In this experiment, the RF was applied in the healthy kidney cells, which could be a criticism, because the objective of developing the technique is to treat tumors. Tumor cells, however, are more sensitive to RF than healthy cells. ⁴³

The application of RF is not without risks. Its potential complications include: Urinary leakage, bleeding, hematuria, stenosis of urethral segments and ureteropelvic junctions, hematomas, renal infarction, and abdominal wall tumor implantation. ⁴³ In this study, none of these complications were observed in the animals.

For the histologic analysis, the renal cells subjected to the action of RF can be stained with H&E or nicotinamide adenine dinucleotide (NADH). In the case of evaluation immediately after the application of RF, NADH is suitable for analysis of cell destruction. For later analysis, however, the use of H&E is considered more appropriate. ⁴⁴ Moreover, some authors highlight the possibility of incomplete destruction of the tumor cells and the remaining of viable cells in the areas subjected to RF by insufficient heat. ⁴⁴ For a safer analysis, we waited 14 days after RF application before assessing cell vitality and also the extension of the lesion with H&E. ⁴³

Conclusion

The optimum temperature for inducing cell destruction by RF was 90°C, because this temperature produced more extensive lesions in terms of width and depth, compared with temperatures of 80°C and 100°C. The impedance was also lower at 90°C. There were no viable cells in the microscopic analysis within the limits reached by RF.
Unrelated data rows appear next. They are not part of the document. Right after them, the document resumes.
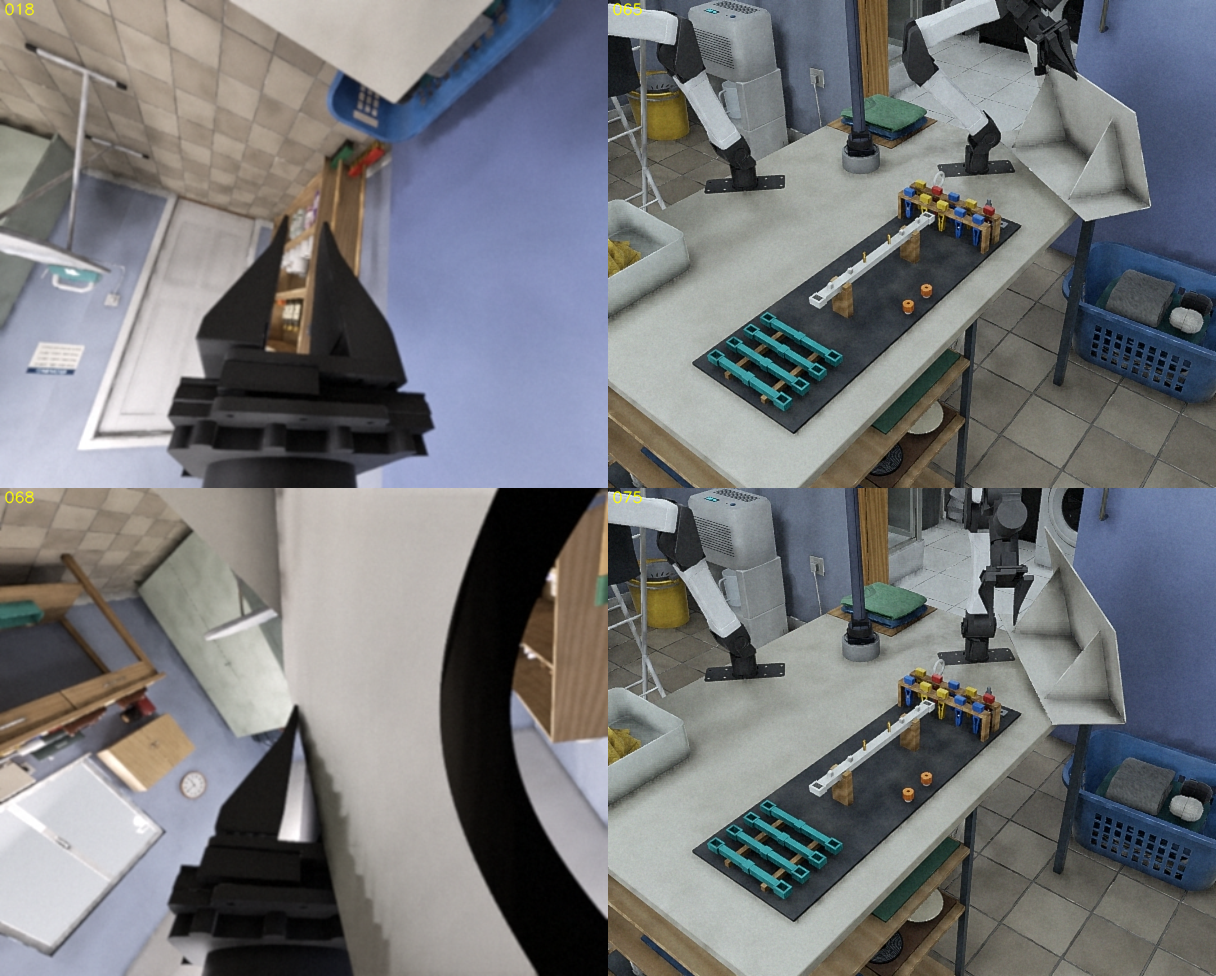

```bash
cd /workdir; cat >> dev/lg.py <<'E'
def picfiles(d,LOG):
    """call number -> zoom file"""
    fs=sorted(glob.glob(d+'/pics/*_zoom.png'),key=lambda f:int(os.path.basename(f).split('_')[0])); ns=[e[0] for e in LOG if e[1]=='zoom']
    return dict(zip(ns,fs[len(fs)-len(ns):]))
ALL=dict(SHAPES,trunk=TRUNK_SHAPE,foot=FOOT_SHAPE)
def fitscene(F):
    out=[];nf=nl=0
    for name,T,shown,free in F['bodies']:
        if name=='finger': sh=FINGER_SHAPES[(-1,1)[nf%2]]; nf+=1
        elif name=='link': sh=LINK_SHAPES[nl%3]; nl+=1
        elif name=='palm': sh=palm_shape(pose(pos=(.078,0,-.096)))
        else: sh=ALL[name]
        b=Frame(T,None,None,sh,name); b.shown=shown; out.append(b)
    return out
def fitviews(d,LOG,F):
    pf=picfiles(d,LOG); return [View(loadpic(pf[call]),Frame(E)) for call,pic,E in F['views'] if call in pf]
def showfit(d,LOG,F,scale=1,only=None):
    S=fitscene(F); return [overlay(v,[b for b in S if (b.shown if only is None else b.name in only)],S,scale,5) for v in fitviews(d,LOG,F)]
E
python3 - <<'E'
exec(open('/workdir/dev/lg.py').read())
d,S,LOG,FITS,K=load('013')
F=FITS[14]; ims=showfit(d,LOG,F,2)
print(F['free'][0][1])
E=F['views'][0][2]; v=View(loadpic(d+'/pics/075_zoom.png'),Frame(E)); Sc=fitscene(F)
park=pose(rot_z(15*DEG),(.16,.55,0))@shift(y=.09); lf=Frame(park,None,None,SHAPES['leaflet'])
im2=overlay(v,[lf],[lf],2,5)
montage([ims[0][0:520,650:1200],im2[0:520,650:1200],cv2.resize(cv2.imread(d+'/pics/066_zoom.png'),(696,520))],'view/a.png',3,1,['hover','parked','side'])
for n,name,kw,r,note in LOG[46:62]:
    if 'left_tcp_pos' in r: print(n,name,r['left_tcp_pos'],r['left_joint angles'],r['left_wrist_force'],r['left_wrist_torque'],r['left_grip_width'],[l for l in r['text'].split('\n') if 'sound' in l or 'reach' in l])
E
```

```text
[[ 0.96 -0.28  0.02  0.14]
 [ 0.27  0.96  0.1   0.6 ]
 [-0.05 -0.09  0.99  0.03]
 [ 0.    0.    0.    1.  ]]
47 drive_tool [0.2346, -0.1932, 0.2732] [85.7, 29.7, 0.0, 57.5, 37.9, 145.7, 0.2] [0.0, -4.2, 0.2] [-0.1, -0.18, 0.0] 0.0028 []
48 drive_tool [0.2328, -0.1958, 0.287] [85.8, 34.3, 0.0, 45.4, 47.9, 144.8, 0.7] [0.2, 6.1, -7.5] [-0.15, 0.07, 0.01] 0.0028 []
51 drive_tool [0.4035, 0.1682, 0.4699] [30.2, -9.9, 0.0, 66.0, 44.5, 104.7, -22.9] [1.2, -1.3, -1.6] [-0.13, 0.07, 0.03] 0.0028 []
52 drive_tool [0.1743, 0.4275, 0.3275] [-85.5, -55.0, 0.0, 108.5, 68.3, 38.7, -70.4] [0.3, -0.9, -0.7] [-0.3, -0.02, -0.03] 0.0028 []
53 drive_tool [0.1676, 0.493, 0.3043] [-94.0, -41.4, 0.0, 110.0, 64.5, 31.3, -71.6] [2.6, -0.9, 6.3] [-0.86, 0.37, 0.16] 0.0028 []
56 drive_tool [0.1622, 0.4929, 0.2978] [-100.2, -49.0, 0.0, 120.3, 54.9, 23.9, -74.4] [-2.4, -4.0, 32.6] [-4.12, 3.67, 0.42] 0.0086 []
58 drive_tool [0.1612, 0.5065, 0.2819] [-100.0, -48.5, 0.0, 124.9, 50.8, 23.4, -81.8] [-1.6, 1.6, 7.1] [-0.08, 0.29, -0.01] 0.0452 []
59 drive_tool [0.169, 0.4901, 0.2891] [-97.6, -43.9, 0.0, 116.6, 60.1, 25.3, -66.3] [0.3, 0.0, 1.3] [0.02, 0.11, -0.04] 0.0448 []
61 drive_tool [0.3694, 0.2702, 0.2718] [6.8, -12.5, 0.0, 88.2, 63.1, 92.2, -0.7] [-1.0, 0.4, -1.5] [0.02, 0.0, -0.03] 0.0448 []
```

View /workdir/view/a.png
Prostaglandin E1 used in the RF ablation procedure was capable of causing significantly higher renal damage in terms of width and depth than the same procedure using adrenaline. The tissue impedance was significantly lower in the group in which prostaglandin E1 was used. The procedure of RF with injection of prostaglandin was not more effective than the dry RF procedure. RF ablation with the addition of both adrenaline and prostaglandin E1 caused complete tissue destruction; ie, no live cells remained in the treated kidney tissue.